A few years before Charles Rolls met his future business partner, Henry Royce, he went on the record about the potential of electric propulsion. Yep, back in 1900, electrification was very much on the cards, and one half of what would become the world’s pioneering automotive luxury brand was fully on board with the idea—until the oil business did its nefarious thing and steered the new-fangled motor industry toward petrol.

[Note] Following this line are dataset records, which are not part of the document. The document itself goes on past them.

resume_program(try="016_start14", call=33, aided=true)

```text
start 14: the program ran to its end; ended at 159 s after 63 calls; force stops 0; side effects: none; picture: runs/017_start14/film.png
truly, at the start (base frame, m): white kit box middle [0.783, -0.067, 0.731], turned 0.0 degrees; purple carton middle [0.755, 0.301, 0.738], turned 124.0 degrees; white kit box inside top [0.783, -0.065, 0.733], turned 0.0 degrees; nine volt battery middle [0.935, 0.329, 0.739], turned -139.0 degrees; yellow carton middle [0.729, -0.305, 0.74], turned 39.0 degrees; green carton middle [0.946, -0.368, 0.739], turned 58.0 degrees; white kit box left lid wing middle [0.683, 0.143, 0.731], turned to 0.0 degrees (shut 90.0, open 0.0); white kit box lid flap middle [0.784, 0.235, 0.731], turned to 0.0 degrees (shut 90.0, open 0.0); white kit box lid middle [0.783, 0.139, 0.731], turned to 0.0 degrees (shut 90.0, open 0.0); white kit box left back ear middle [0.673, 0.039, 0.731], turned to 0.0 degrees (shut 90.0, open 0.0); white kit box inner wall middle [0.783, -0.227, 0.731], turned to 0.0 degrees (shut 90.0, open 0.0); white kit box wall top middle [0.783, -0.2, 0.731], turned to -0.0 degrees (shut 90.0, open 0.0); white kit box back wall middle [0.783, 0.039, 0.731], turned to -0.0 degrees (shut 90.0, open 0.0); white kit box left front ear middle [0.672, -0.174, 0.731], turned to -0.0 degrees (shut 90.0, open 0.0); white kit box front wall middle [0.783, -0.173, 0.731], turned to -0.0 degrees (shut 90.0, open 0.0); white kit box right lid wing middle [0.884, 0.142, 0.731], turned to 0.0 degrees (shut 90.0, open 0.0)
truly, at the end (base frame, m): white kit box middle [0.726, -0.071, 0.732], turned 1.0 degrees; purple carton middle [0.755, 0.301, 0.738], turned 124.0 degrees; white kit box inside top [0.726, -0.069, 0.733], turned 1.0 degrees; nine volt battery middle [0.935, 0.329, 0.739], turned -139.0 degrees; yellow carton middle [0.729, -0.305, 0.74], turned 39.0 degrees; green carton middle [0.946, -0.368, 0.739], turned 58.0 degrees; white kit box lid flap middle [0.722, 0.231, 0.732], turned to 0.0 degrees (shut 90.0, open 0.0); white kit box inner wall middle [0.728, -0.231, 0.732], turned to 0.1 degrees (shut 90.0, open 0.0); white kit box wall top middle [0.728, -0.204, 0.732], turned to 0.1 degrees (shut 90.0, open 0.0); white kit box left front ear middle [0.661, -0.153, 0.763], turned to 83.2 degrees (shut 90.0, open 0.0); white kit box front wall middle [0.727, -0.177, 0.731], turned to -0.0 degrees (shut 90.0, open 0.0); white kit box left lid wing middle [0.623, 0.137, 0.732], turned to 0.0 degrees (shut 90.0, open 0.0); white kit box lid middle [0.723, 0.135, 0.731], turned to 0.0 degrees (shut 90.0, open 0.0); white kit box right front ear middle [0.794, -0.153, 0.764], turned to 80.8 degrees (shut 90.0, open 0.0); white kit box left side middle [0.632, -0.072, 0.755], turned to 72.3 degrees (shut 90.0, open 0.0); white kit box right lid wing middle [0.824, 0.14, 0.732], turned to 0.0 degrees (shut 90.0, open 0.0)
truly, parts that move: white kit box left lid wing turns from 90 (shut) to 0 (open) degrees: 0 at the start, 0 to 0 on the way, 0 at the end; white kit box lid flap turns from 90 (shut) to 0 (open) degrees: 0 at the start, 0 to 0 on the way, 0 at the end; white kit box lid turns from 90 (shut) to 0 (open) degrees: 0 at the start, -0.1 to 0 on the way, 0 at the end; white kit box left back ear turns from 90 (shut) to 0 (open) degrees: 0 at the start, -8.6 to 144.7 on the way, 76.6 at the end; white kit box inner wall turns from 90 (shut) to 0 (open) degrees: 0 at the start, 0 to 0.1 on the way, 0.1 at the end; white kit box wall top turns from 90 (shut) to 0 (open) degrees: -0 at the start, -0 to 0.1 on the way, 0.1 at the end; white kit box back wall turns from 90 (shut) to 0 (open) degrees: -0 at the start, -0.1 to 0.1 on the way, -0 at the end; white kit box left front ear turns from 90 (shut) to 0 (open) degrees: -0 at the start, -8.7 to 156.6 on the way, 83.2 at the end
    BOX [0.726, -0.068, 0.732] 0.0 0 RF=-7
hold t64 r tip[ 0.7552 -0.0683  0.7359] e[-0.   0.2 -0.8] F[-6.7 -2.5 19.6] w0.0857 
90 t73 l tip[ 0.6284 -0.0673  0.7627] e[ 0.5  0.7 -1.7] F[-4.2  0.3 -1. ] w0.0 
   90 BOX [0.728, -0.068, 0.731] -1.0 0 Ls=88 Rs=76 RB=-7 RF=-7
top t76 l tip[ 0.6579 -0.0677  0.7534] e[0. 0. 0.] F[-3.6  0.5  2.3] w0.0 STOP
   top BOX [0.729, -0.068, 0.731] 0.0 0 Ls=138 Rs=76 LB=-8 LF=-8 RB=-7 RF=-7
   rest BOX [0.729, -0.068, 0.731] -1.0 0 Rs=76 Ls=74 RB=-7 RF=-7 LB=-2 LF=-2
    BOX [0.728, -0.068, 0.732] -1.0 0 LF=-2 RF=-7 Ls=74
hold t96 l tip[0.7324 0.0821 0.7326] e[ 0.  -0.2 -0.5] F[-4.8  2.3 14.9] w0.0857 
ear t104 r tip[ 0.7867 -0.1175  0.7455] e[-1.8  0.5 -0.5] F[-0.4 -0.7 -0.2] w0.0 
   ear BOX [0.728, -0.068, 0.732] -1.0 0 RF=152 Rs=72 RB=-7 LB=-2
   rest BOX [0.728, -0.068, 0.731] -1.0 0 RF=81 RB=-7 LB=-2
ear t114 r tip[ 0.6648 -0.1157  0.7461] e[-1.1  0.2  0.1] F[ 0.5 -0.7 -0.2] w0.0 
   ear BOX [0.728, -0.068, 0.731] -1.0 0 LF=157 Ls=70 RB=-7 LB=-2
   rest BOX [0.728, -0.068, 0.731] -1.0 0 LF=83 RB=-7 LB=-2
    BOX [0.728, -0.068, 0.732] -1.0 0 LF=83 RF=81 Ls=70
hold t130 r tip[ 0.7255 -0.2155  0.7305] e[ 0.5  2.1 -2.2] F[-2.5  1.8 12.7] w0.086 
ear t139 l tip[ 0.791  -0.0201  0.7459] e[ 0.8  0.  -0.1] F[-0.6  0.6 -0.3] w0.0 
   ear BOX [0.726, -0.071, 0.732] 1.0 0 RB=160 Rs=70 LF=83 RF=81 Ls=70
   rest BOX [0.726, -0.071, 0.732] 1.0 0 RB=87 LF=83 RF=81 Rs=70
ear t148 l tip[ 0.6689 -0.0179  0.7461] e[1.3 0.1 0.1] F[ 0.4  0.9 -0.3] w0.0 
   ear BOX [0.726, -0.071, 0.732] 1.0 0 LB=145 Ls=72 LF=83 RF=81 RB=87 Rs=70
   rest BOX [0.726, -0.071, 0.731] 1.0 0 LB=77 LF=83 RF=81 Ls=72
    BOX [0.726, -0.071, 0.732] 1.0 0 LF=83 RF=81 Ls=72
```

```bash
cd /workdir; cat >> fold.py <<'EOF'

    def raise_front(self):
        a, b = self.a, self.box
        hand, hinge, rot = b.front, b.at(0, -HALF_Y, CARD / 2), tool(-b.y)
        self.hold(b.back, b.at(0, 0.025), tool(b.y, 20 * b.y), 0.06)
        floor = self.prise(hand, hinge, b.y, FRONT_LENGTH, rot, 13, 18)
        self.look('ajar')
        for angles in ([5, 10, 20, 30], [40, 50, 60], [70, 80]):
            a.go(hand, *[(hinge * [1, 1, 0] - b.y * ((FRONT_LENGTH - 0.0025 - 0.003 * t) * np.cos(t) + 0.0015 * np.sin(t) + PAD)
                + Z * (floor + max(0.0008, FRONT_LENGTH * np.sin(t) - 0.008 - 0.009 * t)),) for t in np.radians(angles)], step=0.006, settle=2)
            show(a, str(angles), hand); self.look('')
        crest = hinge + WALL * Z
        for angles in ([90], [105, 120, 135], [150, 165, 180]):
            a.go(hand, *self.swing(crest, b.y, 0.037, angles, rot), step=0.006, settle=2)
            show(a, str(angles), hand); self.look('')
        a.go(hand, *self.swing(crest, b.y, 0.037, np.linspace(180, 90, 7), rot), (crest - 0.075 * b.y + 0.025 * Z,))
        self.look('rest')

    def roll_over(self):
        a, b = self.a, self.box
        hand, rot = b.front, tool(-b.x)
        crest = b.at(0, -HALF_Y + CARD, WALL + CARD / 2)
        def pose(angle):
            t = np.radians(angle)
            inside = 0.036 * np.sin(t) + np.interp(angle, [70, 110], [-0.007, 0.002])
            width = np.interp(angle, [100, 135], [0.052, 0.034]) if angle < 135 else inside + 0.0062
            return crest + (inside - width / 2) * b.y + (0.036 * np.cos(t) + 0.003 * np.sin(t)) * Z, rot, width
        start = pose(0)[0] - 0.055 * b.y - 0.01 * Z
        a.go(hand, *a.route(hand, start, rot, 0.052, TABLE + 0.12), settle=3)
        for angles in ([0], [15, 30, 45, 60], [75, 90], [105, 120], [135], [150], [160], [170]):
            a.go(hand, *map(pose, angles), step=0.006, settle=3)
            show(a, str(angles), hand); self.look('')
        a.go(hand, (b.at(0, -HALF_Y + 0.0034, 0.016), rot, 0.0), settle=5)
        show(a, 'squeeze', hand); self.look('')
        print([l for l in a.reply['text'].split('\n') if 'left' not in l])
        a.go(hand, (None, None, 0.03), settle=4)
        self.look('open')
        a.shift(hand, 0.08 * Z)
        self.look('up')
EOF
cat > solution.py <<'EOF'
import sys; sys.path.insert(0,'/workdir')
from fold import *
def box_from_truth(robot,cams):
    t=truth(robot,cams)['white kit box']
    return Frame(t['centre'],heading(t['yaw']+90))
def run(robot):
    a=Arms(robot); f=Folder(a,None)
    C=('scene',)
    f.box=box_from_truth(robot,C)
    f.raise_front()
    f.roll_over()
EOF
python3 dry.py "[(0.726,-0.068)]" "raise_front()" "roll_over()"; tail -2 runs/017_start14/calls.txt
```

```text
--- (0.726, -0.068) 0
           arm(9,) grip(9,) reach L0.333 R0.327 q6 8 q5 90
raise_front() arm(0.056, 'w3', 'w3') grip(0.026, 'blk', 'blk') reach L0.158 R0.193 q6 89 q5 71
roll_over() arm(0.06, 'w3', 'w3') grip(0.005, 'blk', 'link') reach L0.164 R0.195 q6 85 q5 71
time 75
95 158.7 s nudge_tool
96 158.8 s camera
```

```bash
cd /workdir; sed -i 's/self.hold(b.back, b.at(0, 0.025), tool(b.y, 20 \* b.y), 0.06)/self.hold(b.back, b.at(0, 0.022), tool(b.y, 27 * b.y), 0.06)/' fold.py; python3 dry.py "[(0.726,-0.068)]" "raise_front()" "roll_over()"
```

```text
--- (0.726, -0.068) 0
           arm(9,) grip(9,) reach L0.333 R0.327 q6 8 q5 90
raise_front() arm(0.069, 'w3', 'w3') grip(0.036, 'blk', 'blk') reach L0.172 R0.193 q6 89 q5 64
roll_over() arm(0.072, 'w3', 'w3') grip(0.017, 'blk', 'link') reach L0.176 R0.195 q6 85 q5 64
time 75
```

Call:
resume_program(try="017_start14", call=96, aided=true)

To be clear, the lead acid batteries in those days were huge and not especially efficient, and Rolls had his doubts about the infrastructure that would be required. That remains an issue 120 years later, depending on where in the world you happen to be, but it’s one that most likely won’t trouble the owner of a new Rolls-Royce Spectre. Because, as Rolls-Royce CEO Torsten Müller-Ötvös tells WIRED, the average Rolls client has seven cars in their garage. In a life enviably awash in luxury, being able to flit between the Ferrari, Range Rover, or electric Rolls-Royce is merely one of the day’s less taxing decisions. A car to fit every occasion, then.
The Spectre has been a long time coming. The company dabbled with a BEV back in 2011, but while the Phantom one-off may have offered proof of concept, it also had a negligible sub-100-mile real world range. In 2016, the full quota of brave pills resulted in the visually outstanding, outlandish 103 EX concept. Only now, says Müller-Ötvös, are the worlds of Rolls-Royce and electrification finally converging. The Spectre is the result.
It’s a giant four-seater super-coupe, effectively replacing the old Phantom Coupe (now an appreciating asset) and the smaller Wraith. Rolls has successfully reduced the age of its average customer from 56 to 42 during the past decade, a demographic repositioning assisted by the boom in the tech sector and the popularity of the brand among hip-hop’s leading lights. The Spectre will only accelerate that, for this is arguably the most handsome car the company has made since the company’s late-’90s acquisition by BMW.
Silent Running
It’s a huge statement, in every sense, measuring 5 meters in length and sitting 2 meters wide. From behind the wheel, the super-yacht parallel is clear: You don’t drive a Rolls-Royce so much as issue commands from the cockpit and chart a course past the little people. A degree of chutzpah is needed here for sure.